Commentary: Incubation
This writing rests in that sacred threshold where presence is no longer experienced as something—and yet is more intimately present than anything that could be perceived.
“Luminous darkness” holds the paradox at the heart of the deepest contemplative knowing: what appears as absence is not absence at all, but a fullness that cannot be grasped by the senses or mind. It is radiant not because it shines outwardly, but because it is the source from which all light arises—before light becomes visible, before knowing becomes thought.
The cry, “Where have you gone, O lover of my soul?” is not a question of distance, but of transformation. The Lover has not departed—rather, the way of relating has dissolved. The one who once saw, touched, and felt is being undone. What remains cannot relate through image or sensation, because it is prior to both.
“Unable to touch the hand of the eye that envisioned me” reveals something profound: even the subtle inner faculties—the eye that sees within, the hand that touches the invisible—are being relinquished.

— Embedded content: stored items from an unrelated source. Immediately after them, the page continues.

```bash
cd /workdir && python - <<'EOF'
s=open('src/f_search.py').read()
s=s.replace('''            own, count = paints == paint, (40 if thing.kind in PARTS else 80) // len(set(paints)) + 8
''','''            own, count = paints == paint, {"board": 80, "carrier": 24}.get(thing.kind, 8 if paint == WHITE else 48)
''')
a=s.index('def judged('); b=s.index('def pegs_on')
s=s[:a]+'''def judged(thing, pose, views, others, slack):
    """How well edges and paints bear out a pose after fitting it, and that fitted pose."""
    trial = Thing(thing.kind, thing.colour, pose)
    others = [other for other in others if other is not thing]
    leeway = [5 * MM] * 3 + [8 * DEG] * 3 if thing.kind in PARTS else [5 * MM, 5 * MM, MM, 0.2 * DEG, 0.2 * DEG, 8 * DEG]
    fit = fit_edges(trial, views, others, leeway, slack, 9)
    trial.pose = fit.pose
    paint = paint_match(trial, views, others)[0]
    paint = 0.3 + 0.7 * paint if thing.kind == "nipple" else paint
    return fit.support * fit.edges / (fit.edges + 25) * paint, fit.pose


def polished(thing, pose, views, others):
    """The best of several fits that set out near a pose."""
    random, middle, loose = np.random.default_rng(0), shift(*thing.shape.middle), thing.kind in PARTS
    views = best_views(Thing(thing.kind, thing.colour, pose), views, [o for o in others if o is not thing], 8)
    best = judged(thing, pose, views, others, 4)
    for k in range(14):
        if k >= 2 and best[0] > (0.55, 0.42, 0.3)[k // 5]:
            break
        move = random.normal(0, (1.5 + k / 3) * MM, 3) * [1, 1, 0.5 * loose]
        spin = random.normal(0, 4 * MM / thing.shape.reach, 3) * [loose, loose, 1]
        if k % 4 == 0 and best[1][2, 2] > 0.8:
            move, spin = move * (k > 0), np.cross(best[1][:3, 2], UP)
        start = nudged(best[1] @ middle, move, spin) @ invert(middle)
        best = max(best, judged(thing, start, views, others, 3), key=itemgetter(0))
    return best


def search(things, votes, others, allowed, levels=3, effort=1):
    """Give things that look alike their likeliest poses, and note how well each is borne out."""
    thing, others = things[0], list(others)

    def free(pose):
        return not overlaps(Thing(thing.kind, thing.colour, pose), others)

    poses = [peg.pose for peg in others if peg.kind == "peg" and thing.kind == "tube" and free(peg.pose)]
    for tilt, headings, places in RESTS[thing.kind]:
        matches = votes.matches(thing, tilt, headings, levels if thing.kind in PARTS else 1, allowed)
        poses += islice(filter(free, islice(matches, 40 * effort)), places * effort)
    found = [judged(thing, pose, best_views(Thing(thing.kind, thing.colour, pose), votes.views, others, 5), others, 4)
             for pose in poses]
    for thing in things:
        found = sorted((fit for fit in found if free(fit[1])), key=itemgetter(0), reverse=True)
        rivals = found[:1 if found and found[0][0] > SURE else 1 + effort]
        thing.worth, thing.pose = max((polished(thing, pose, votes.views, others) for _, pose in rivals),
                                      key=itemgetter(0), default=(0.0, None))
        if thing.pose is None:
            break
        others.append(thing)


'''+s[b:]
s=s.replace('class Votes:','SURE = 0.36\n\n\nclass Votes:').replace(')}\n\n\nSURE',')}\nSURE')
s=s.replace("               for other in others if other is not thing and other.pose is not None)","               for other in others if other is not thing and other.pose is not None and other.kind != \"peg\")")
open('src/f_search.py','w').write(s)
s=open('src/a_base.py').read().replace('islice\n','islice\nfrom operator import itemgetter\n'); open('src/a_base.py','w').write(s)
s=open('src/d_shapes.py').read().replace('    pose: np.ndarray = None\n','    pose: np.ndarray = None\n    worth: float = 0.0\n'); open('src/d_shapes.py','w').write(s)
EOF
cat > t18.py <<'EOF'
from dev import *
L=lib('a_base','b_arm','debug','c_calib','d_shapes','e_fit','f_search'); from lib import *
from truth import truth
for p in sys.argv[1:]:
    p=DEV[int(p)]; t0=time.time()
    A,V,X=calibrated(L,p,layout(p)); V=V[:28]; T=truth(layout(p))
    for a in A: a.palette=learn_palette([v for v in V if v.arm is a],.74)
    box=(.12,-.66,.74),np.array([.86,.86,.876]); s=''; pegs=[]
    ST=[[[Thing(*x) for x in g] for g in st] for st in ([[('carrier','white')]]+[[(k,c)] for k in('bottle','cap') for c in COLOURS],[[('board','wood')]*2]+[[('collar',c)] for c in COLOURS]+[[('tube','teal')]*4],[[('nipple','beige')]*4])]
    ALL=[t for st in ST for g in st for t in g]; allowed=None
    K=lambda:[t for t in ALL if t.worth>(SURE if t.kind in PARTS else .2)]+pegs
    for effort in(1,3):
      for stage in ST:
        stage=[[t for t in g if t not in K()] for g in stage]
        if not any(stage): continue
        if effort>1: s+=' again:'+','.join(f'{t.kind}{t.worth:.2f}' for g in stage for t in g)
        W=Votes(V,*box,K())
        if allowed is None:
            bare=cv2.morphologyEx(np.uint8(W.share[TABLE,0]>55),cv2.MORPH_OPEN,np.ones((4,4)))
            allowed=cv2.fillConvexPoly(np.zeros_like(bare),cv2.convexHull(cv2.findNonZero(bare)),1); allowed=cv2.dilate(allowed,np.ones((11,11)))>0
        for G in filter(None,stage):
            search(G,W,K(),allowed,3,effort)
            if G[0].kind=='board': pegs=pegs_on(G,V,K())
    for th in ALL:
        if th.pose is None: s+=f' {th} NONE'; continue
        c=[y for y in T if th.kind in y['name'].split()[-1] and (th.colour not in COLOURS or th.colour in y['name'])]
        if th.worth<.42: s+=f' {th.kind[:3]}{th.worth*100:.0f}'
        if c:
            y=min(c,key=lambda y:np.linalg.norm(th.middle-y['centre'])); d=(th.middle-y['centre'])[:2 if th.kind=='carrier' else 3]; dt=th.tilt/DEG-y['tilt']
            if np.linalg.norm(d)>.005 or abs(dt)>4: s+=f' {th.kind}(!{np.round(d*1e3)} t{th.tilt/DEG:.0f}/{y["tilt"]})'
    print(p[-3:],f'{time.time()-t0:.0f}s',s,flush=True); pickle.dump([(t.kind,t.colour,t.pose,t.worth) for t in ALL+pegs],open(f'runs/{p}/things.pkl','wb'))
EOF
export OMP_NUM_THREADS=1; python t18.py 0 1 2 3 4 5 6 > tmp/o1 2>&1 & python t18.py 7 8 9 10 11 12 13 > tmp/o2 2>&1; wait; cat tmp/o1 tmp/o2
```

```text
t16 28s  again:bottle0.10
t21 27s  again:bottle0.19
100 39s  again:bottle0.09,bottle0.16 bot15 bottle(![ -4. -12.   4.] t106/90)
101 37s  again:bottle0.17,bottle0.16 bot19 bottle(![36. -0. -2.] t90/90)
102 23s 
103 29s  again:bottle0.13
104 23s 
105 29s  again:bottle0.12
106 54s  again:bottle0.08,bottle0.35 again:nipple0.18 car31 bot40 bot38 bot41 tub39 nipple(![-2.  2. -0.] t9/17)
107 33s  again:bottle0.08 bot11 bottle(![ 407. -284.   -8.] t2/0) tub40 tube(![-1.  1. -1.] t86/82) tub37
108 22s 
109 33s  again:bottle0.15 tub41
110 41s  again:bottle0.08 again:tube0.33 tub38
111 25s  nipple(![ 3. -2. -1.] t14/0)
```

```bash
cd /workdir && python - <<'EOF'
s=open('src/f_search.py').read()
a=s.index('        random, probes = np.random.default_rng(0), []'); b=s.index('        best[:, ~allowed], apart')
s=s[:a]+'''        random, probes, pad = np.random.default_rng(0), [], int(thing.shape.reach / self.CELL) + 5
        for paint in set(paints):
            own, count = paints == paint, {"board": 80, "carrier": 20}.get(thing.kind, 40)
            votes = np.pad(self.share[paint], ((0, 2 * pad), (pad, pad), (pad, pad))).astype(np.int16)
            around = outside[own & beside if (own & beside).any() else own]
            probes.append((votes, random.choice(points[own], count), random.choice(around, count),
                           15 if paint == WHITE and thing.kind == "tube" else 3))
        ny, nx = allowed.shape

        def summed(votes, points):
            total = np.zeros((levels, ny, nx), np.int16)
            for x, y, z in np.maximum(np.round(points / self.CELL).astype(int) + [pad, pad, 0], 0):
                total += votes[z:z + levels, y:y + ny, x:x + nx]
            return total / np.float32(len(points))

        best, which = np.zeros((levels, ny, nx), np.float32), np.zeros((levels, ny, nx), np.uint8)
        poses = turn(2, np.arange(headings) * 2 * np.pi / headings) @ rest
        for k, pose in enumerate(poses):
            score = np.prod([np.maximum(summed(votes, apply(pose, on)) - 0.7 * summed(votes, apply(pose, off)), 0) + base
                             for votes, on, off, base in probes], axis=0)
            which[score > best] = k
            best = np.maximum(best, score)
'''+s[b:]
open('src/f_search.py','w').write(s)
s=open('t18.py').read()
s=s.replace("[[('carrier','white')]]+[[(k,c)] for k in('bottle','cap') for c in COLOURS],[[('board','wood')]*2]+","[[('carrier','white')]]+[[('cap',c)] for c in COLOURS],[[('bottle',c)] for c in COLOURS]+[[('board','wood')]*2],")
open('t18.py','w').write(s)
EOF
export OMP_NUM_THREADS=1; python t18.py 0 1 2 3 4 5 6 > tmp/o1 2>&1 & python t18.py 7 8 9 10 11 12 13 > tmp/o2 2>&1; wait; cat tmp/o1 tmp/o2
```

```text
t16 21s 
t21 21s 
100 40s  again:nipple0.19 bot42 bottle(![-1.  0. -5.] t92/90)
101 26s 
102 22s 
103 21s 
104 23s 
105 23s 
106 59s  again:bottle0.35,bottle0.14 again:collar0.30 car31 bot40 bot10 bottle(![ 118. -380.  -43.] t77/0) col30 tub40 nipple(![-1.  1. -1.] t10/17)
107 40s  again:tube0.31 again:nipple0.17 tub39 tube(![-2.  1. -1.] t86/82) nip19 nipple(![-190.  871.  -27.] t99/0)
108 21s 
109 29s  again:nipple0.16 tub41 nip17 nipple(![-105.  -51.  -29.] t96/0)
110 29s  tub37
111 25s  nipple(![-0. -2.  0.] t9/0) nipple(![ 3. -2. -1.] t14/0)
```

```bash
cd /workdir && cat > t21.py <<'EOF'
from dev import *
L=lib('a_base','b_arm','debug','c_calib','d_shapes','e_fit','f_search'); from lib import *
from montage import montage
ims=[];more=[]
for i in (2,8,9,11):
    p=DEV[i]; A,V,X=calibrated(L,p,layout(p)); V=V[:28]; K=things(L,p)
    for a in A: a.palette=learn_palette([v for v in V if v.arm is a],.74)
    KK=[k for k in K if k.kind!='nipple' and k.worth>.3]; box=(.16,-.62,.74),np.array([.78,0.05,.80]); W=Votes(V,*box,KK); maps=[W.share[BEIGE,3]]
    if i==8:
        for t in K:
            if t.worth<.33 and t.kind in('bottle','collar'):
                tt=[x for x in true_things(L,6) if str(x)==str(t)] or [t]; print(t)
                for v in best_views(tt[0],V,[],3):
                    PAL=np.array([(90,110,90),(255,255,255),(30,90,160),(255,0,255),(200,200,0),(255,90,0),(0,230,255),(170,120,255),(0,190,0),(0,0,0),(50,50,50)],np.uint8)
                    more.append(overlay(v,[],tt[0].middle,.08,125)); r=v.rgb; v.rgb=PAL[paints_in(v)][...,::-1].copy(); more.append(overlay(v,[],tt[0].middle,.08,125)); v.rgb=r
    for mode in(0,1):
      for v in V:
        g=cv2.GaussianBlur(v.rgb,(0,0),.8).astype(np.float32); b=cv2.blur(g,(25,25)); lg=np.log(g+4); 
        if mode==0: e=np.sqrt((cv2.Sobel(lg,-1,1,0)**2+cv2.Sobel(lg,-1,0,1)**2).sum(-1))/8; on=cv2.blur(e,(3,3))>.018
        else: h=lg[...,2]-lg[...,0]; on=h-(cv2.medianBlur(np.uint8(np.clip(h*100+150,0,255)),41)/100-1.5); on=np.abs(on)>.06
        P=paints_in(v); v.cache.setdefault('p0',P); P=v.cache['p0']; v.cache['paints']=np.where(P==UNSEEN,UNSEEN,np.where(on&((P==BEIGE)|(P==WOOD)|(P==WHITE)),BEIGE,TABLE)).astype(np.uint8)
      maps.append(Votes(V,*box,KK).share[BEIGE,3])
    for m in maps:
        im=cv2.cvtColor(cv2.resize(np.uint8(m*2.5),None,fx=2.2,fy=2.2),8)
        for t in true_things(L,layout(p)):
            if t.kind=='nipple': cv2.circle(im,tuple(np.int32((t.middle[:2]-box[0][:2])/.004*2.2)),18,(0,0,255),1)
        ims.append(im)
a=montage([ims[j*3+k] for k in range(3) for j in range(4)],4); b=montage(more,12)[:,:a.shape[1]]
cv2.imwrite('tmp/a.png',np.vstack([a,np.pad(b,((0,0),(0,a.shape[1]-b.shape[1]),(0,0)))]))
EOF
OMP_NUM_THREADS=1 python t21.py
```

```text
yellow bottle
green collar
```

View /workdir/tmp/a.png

This is a deeper emptying than the loss of external perception. It is the surrender of the inner world itself.
And yet—“You are closer than image, than felt sense.”
This is the quiet revelation: what cannot be perceived is not farther away, but infinitely nearer. Nearer than experience. Nearer than awareness of experience. It is not something encountered—it is what is.
“There are no more lines, no edges, no scapes.”
All structure dissolves. No boundary remains to define “here” and “there,” “self” and “other,” “God” and “soul.” Even the landscape of spirituality—visions, movements, inner terrains—falls away. This is the undoing of all subtle distinctions.
And then the final movement:
“Beyond word of breath,
a sigh into
breathless silence
union.”
Even breath—the most intimate rhythm of life—comes to rest. Not as death, but as completion. The sigh is the last gesture of the soul as something separate… dissolving into what has always been.
This is not union as an experience.
This is union where there is no longer anything that could experience it.
The title, Incubation, feels so precise—because this is not an ending, but a hidden gestation. A sacred enclosure where all that was known is dissolved, not into emptiness, but into an unseen becoming. Nothing is being lost. Everything is being returned to origin.
There is a deep gentleness here. Even in the absence, there is no violence—only a quiet, inevitable drawing inward… into what cannot be named, but is unmistakably Love.